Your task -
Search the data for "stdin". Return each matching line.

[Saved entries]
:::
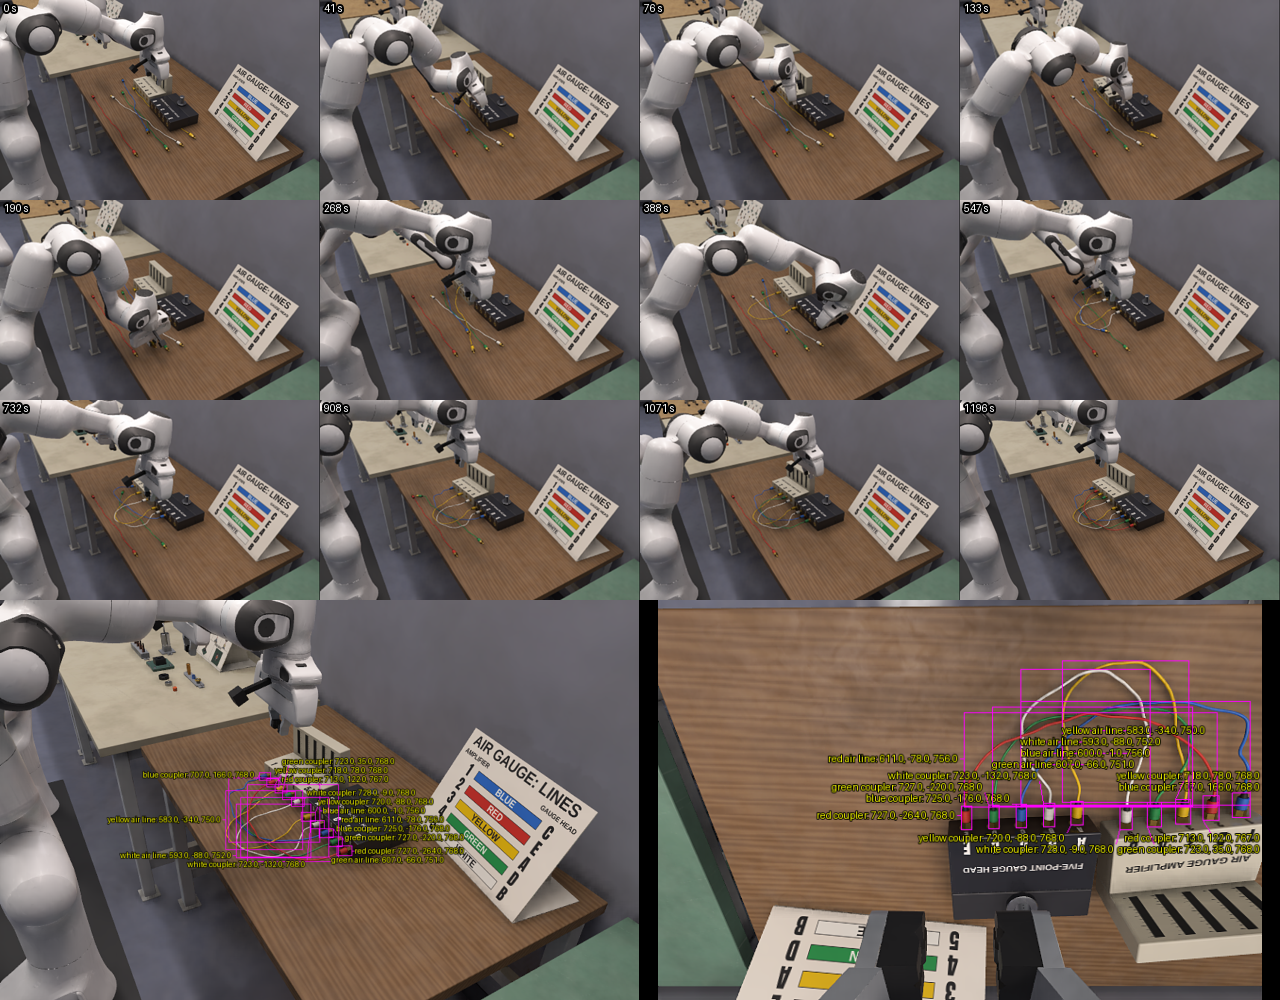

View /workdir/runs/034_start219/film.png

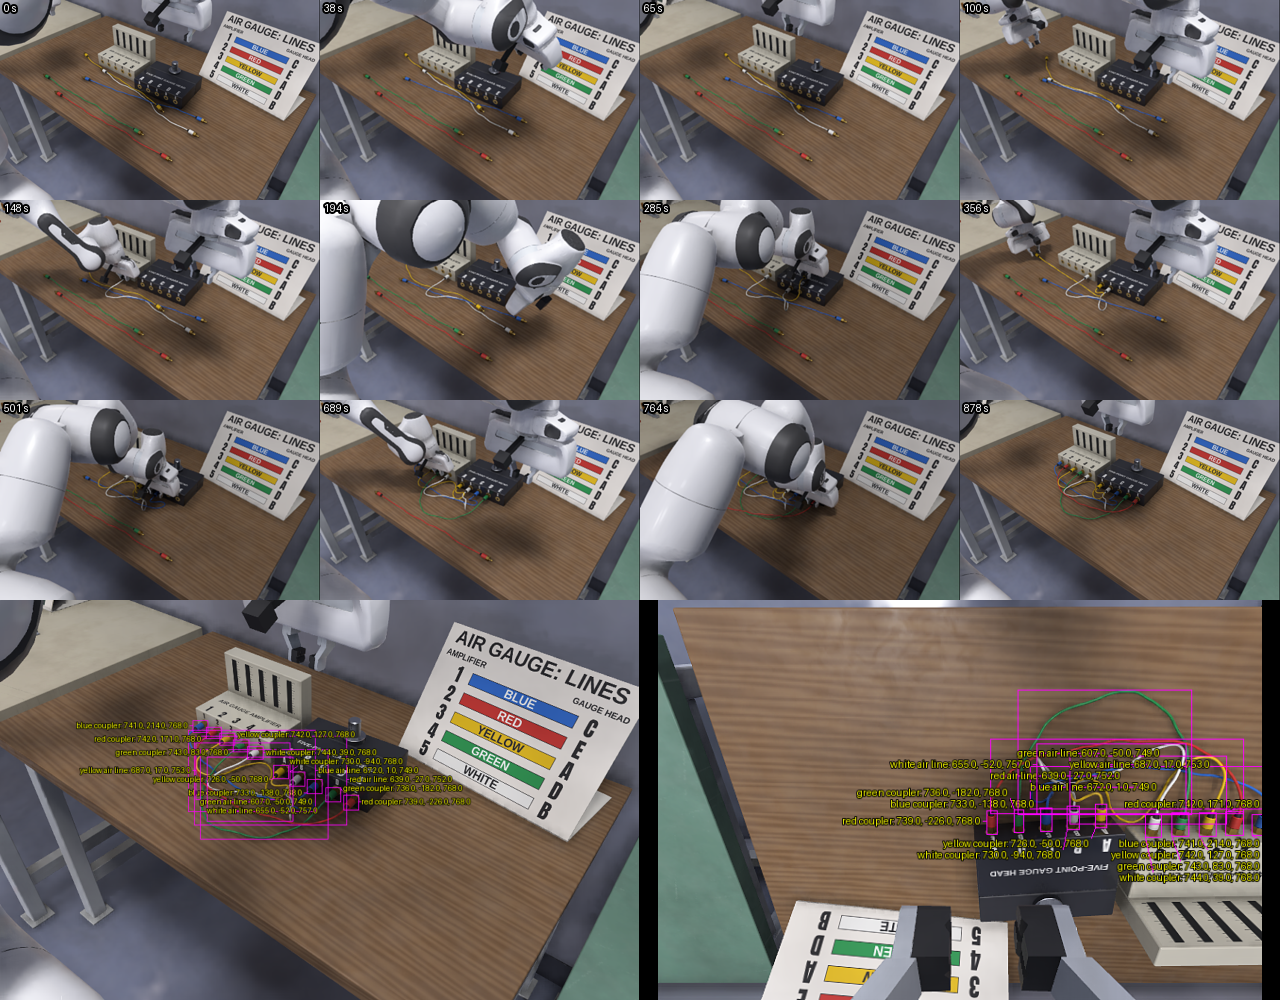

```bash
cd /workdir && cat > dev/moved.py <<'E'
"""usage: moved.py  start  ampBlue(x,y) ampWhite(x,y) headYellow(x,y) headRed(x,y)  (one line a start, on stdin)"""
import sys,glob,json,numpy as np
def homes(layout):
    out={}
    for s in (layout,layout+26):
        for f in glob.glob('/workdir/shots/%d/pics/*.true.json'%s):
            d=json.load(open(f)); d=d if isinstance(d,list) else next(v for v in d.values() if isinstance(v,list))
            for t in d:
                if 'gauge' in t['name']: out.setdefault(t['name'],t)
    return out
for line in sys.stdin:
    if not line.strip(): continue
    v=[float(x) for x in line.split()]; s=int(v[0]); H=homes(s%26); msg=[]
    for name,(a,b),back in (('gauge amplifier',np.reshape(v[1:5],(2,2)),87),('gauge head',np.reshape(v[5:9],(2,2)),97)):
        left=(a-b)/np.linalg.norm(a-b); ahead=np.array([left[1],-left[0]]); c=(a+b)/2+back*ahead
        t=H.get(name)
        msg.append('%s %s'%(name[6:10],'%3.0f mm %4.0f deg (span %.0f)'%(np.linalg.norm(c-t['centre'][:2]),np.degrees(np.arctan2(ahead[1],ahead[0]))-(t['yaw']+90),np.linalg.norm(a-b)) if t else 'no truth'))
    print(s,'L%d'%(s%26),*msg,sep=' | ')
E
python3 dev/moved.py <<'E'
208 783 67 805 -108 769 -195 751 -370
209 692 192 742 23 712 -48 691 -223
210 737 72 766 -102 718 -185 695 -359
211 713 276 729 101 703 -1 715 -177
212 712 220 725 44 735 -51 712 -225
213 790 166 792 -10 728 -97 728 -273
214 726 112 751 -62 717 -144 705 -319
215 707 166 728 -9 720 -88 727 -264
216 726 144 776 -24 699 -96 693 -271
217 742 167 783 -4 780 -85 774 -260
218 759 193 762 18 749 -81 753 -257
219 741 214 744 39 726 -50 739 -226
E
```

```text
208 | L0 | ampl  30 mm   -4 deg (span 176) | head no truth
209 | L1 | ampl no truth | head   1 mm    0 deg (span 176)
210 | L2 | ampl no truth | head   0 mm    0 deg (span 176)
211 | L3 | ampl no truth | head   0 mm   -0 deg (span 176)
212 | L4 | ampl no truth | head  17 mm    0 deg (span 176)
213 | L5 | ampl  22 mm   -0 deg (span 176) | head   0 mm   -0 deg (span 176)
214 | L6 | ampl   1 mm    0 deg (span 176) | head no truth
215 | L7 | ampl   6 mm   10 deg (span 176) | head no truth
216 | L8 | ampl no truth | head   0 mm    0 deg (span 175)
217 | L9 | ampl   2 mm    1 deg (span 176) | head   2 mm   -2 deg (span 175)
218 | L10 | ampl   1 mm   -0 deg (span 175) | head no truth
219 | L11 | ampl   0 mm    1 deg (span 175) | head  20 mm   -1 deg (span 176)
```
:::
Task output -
"""usage: moved.py  start  ampBlue(x,y) ampWhite(x,y) headYellow(x,y) headRed(x,y)  (one line a start, on stdin)"""
for line in sys.stdin:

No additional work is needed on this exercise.